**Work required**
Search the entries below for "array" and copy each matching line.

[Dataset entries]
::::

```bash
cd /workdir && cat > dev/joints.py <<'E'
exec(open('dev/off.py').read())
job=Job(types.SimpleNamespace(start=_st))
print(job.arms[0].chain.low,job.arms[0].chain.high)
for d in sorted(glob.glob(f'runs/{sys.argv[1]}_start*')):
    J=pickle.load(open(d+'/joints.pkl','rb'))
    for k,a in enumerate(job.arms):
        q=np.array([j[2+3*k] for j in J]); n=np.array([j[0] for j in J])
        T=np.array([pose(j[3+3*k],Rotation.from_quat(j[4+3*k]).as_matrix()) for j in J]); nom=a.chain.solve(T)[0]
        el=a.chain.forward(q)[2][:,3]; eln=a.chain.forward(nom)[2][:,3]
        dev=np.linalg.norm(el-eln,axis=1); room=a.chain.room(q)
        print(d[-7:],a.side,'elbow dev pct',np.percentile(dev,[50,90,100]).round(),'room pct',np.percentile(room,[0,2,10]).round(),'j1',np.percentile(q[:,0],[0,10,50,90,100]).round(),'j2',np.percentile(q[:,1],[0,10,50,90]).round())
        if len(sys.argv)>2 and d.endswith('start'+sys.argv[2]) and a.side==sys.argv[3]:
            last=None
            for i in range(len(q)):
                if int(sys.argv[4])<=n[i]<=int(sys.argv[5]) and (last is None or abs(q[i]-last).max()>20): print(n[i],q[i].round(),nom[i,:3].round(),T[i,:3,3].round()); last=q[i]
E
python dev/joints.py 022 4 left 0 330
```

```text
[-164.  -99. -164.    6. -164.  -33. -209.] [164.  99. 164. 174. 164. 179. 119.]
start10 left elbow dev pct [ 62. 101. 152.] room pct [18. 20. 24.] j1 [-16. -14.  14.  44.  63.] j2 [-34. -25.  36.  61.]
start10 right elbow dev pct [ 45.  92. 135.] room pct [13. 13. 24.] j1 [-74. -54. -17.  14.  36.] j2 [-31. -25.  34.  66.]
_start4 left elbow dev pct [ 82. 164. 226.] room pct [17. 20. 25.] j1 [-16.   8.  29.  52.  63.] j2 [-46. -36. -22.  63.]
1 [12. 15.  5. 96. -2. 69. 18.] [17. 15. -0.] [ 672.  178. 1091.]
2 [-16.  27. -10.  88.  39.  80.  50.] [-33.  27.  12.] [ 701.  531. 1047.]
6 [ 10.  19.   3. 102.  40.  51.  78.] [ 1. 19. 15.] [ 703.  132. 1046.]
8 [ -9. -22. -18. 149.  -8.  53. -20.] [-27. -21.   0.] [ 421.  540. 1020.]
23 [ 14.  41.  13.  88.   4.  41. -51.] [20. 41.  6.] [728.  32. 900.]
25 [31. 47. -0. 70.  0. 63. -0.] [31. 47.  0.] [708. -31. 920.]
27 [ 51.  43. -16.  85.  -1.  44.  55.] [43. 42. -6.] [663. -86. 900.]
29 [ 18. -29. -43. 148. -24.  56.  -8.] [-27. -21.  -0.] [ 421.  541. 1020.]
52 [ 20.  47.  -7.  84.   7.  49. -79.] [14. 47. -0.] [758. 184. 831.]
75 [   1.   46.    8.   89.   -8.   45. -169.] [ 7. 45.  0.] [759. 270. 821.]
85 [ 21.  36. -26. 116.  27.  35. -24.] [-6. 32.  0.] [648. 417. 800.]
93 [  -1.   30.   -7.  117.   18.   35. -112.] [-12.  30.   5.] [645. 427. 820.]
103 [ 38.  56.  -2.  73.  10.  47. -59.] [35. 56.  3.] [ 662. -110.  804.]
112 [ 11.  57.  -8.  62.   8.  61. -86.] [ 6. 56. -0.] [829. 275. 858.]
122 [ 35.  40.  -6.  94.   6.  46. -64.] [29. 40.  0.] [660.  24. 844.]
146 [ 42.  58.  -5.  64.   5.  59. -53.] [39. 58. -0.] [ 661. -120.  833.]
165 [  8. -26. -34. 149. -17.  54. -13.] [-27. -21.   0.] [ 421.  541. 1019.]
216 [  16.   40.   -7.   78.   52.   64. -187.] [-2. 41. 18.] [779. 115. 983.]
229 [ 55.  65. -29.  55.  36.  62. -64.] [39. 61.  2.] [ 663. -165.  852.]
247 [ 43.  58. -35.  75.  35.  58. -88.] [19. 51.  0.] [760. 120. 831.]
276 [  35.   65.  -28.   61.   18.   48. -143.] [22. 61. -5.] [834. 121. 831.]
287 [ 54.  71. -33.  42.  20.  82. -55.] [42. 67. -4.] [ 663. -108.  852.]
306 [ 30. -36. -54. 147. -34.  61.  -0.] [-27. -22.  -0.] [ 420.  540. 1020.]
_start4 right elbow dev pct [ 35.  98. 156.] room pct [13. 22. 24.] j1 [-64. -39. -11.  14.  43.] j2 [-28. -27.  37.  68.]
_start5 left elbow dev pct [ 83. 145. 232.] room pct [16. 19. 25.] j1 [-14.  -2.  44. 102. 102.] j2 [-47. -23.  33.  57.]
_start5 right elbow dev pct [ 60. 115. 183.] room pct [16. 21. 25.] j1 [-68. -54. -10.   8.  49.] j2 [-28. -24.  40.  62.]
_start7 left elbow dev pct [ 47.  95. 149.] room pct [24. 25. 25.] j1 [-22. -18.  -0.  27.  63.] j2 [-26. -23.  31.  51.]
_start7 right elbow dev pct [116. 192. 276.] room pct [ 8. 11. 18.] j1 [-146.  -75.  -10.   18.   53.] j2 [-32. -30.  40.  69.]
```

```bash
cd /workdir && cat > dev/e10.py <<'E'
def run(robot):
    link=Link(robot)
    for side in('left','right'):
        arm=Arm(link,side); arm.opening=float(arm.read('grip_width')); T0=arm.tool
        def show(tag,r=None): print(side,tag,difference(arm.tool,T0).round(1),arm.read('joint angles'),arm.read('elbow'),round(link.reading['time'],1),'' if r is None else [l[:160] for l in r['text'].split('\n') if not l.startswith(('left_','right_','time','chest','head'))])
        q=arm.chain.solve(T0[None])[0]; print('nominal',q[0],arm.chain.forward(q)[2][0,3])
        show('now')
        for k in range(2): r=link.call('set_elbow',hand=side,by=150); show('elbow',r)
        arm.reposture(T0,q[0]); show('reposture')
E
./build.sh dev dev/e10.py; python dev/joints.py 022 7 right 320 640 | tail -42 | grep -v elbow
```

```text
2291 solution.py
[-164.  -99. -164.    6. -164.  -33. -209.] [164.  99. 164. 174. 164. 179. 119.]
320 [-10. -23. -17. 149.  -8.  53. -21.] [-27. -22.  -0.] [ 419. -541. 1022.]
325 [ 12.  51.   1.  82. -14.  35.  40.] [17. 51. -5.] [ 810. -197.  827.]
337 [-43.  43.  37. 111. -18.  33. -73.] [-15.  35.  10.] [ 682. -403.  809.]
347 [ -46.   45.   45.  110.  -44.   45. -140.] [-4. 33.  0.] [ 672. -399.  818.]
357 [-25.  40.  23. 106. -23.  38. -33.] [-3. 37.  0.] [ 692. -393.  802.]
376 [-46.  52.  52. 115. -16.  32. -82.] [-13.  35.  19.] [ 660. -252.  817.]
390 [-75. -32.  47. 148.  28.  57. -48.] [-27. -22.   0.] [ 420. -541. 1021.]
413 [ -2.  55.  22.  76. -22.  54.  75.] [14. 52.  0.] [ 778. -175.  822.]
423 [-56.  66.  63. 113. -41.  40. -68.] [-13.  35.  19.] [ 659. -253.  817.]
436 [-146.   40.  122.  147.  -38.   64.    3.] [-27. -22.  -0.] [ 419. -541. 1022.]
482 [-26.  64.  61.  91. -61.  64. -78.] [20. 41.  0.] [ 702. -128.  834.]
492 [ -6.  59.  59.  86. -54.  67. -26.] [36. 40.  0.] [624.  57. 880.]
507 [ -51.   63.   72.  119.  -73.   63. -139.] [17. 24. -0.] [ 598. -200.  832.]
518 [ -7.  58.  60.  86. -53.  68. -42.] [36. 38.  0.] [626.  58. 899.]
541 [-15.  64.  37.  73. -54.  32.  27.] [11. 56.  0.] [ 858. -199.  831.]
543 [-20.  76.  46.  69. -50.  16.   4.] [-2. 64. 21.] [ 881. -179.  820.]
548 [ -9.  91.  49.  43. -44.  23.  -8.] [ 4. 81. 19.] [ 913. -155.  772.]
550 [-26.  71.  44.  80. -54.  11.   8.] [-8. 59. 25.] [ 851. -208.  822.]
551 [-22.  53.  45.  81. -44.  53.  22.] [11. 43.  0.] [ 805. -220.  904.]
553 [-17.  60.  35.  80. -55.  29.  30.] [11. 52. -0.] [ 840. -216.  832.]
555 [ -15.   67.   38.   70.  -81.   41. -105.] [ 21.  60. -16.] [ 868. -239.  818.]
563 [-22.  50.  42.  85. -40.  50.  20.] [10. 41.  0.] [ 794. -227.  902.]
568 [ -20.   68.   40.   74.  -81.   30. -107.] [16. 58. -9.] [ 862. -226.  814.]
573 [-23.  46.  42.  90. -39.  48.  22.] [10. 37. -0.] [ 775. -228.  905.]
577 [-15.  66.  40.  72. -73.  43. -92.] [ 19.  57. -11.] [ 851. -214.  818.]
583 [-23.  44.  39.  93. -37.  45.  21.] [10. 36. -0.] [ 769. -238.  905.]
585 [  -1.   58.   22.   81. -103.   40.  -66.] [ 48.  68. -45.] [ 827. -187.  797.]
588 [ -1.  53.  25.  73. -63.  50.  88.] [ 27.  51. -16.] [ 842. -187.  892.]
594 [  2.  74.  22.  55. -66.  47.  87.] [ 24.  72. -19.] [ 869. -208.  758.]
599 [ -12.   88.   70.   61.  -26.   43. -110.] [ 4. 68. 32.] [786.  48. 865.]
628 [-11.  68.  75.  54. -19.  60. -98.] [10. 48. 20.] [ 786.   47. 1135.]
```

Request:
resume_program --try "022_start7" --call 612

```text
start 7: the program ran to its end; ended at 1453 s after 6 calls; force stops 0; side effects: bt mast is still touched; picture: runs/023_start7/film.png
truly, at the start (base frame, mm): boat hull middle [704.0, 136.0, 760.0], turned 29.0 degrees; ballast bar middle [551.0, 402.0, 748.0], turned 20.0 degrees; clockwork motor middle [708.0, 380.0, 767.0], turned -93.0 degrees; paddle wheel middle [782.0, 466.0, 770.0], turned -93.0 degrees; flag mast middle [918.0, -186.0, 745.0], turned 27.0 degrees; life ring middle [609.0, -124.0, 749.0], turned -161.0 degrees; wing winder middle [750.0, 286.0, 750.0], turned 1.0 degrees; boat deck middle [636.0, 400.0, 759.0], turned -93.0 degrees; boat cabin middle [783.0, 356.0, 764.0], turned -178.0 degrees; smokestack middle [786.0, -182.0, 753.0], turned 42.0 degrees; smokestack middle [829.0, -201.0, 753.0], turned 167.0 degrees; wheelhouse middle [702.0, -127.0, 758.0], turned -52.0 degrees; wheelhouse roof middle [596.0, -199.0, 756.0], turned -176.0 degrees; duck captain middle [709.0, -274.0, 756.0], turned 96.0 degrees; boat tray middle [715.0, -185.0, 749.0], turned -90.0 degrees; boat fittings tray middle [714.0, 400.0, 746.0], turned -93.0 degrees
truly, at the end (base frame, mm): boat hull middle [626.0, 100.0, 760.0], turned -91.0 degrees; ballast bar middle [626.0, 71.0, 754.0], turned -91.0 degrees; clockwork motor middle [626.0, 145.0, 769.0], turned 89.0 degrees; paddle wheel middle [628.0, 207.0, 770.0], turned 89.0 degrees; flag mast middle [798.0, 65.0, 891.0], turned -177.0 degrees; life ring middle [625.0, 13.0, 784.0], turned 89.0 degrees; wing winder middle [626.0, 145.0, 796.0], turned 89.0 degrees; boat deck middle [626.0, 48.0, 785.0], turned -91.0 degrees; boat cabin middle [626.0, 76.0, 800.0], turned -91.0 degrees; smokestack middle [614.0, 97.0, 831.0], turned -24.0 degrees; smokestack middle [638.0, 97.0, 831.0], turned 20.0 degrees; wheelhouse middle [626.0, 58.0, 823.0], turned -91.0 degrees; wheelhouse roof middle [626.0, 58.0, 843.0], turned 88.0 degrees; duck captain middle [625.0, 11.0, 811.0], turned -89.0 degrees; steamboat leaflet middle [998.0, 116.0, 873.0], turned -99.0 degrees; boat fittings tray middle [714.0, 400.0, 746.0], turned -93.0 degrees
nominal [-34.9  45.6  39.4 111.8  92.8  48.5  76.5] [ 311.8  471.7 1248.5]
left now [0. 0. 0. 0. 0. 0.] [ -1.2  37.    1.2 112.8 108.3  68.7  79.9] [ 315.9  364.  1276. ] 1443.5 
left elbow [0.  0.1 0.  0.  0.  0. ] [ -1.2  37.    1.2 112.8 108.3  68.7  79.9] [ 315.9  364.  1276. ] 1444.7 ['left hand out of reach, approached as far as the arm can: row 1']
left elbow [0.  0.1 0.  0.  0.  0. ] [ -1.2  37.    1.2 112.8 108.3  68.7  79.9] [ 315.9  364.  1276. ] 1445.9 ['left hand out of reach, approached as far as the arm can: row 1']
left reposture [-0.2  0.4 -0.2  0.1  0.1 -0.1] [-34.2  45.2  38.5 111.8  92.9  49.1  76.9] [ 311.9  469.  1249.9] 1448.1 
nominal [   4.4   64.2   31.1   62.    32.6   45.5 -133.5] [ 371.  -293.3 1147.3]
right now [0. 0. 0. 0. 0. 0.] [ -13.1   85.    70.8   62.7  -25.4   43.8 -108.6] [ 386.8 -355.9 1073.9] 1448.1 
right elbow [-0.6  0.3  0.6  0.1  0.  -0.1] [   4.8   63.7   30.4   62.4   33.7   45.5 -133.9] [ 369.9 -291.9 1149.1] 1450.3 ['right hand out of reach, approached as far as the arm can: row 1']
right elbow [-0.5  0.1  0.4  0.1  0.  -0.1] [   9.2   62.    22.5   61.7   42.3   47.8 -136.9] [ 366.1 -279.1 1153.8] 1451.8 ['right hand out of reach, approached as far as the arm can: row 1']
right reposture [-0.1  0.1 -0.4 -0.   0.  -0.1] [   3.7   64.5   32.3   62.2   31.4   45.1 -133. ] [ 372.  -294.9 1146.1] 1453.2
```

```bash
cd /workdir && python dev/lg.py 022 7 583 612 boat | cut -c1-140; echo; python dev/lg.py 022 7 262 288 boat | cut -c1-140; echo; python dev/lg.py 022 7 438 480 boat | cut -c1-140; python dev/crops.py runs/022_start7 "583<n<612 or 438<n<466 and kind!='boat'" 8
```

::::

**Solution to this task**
        q=np.array([j[2+3*k] for j in J]); n=np.array([j[0] for j in J])
        T=np.array([pose(j[3+3*k],Rotation.from_quat(j[4+3*k]).as_matrix()) for j in J]); nom=a.chain.solve(T)[0]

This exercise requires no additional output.